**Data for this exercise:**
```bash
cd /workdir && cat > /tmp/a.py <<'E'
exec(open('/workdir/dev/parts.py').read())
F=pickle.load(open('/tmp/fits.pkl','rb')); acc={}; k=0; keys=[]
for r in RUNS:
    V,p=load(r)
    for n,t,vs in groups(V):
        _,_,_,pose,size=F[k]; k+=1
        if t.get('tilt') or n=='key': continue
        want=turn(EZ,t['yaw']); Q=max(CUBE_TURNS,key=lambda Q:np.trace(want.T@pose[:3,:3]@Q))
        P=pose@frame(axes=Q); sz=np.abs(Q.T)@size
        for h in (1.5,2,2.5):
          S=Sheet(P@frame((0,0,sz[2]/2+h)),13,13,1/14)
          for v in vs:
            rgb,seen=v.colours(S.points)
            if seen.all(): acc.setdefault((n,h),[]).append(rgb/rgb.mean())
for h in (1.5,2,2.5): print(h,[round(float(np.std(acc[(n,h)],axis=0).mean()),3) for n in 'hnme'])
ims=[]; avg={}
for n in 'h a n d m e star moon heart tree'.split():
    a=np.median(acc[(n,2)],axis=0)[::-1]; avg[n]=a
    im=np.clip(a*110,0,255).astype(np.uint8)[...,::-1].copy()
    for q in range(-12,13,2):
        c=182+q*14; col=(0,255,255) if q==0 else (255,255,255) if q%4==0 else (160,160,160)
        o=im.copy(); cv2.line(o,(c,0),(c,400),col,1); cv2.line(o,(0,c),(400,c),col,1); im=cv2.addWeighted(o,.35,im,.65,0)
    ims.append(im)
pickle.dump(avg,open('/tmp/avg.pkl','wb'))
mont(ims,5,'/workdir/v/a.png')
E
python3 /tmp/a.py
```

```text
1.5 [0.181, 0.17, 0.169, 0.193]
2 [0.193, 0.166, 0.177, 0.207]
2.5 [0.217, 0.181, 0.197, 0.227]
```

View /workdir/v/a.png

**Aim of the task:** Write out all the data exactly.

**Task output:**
```bash
cd /workdir && cat > /tmp/a.py <<'E'
exec(open('/workdir/dev/parts.py').read())
F=pickle.load(open('/tmp/fits.pkl','rb')); acc={}; k=0; keys=[]
for r in RUNS:
    V,p=load(r)
    for n,t,vs in groups(V):
        _,_,_,pose,size=F[k]; k+=1
        if t.get('tilt') or n=='key': continue
        want=turn(EZ,t['yaw']); Q=max(CUBE_TURNS,key=lambda Q:np.trace(want.T@pose[:3,:3]@Q))
        P=pose@frame(axes=Q); sz=np.abs(Q.T)@size
        for h in (1.5,2,2.5):
          S=Sheet(P@frame((0,0,sz[2]/2+h)),13,13,1/14)
          for v in vs:
            rgb,seen=v.colours(S.points)
            if seen.all(): acc.setdefault((n,h),[]).append(rgb/rgb.mean())
for h in (1.5,2,2.5): print(h,[round(float(np.std(acc[(n,h)],axis=0).mean()),3) for n in 'hnme'])
ims=[]; avg={}
for n in 'h a n d m e star moon heart tree'.split():
    a=np.median(acc[(n,2)],axis=0)[::-1]; avg[n]=a
    im=np.clip(a*110,0,255).astype(np.uint8)[...,::-1].copy()
    for q in range(-12,13,2):
        c=182+q*14; col=(0,255,255) if q==0 else (255,255,255) if q%4==0 else (160,160,160)
        o=im.copy(); cv2.line(o,(c,0),(c,400),col,1); cv2.line(o,(0,c),(400,c),col,1); im=cv2.addWeighted(o,.35,im,.65,0)
    ims.append(im)
pickle.dump(avg,open('/tmp/avg.pkl','wb'))
mont(ims,5,'/workdir/v/a.png')
E
python3 /tmp/a.py
```

```text
1.5 [0.181, 0.17, 0.169, 0.193]
2 [0.193, 0.166, 0.177, 0.207]
2.5 [0.217, 0.181, 0.197, 0.227]
```

View /workdir/v/a.png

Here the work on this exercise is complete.